Working on a cell is an achievement all by itself. Scientists spend whole workdays “hunting them,” trying to “catch” a single one at the right angle. Henry, on the other hand, had developed a technique and a certain dexterity that allowed him to measure up to twelve cells at once. This allowed him to monitor not just the activity of one cell but the communication between several. He could see whether one cell was talking to other cells and if the other ones could hear it.

Henry taught Tania the technique and their work progressed. She cut slices; adjusted the microscope, an inverted one that looks up from below; spent hours adjusting the micromanipulator; and stabbed into the cell, measured its currents, and compared the numbers to old studies. It seemed almost jinxed: the values suggested nothing unusual. Measurement after measurement, cell after cell, everything appeared normal; the inhibitory neurons were doing their job. Meanwhile, in the cerebral cortex, where the higher cognitive functions are located, the cells responded more intensely than usual. This was the exact opposite of what they had predicted. Weird: an autistic brain that overreacts. What on earth was going on?

Henry kept looking over her shoulder. Were the measurements correct? Had they made a mistake? Was the gauging station programmed correctly? Had she used a vibration isolator? Was the Faraday cage correctly arranged, blocking off outside currents and friction that could skew the results? Was Tania having trouble with the subtle handiwork of the patch clamp?

Tania’s anxiety swelled as the months passed. The dean awaited her dissertation, while Henry’s looks grew more concerned.

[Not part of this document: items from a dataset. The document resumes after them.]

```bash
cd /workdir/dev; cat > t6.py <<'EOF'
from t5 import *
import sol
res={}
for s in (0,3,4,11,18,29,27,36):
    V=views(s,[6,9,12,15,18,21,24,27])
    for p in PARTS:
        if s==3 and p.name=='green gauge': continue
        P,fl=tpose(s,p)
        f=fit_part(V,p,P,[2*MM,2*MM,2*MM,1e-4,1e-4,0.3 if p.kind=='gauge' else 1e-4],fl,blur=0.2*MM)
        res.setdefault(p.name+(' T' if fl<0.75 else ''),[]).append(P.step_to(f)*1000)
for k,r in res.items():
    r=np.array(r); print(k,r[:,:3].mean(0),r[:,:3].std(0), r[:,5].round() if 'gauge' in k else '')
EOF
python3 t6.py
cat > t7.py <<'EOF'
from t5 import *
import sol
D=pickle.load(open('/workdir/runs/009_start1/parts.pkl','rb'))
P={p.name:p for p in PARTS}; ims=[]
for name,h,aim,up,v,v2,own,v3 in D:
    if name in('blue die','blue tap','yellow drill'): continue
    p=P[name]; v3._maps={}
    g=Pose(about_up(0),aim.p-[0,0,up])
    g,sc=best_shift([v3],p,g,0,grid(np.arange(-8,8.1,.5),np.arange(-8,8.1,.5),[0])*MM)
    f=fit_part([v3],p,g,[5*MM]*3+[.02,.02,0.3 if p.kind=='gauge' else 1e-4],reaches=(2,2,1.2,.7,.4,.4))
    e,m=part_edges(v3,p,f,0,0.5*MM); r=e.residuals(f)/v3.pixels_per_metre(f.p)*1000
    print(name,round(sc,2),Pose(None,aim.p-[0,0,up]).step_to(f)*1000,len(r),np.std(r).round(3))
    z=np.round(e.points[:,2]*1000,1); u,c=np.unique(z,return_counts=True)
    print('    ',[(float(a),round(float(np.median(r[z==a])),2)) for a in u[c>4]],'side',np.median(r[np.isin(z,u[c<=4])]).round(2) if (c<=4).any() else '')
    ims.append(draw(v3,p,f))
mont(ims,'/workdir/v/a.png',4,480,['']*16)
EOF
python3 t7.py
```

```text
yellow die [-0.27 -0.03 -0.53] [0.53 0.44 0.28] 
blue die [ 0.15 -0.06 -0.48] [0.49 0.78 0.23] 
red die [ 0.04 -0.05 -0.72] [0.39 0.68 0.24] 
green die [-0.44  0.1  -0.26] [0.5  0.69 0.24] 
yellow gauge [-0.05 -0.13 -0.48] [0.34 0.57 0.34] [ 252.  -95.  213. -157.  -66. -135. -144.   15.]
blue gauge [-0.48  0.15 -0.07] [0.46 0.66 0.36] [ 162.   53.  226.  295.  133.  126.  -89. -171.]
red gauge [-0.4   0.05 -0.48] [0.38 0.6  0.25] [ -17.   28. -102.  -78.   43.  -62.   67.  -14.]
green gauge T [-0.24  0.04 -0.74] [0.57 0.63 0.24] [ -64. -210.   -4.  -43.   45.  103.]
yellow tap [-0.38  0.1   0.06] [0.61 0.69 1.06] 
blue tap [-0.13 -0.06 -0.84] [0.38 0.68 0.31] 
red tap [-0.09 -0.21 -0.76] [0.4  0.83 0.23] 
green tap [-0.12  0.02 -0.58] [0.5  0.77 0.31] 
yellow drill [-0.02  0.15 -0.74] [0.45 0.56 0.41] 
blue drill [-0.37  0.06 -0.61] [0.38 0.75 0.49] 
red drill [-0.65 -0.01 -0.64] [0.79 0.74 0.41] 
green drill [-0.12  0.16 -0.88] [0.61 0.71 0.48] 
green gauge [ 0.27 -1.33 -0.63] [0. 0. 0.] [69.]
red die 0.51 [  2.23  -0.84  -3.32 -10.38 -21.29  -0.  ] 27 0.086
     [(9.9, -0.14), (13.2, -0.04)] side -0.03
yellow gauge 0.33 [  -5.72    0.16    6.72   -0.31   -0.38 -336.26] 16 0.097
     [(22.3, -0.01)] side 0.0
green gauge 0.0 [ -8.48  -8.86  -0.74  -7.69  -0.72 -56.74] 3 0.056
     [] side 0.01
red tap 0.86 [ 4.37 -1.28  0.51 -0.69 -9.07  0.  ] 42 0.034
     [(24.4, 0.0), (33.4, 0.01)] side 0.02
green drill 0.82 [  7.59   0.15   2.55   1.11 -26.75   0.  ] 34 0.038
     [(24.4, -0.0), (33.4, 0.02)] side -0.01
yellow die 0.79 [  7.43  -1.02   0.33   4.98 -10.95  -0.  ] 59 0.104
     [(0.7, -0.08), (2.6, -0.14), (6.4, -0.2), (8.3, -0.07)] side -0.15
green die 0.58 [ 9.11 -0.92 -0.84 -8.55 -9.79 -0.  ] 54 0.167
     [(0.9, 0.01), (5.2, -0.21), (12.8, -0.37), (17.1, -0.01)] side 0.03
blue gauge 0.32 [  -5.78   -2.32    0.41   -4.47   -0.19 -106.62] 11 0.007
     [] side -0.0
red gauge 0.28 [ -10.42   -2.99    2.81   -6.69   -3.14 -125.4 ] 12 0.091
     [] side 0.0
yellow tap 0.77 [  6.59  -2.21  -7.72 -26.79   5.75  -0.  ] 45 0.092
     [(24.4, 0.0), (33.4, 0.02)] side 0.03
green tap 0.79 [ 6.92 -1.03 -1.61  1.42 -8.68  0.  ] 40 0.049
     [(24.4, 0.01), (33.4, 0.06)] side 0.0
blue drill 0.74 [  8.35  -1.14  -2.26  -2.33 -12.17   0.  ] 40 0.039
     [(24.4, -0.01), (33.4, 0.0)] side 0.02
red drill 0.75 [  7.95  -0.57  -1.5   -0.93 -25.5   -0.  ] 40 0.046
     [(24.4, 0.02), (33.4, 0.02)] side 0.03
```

She had nothing to show either of them. High-flying Tania was stuck. “Look for another topic,” her lab advisor, Gilli, suggested. “Nothing will come of this.”

Henry, her mentor, showed his face less and less. When he did, he was even paler, his pronouncements more clipped. Why should he waste more time on these rats! Did they need another animal model? Another thesis? Another PhD student? What could he change? Things couldn’t go on this way. Henry had lost four years to these inhibitory cells. He had blown his first research grant on them in Israel, frittered away two years of research in Lausanne, and he had precisely nothing to show for it. Four damn years had passed since Kai had petted that damn cobra, since Henry had sworn to dedicate his knowledge to something useful. In those four years, he had made no progress whatsoever. In the meantime, Kai had regressed considerably. Henry found it harder than ever to reach him in his world.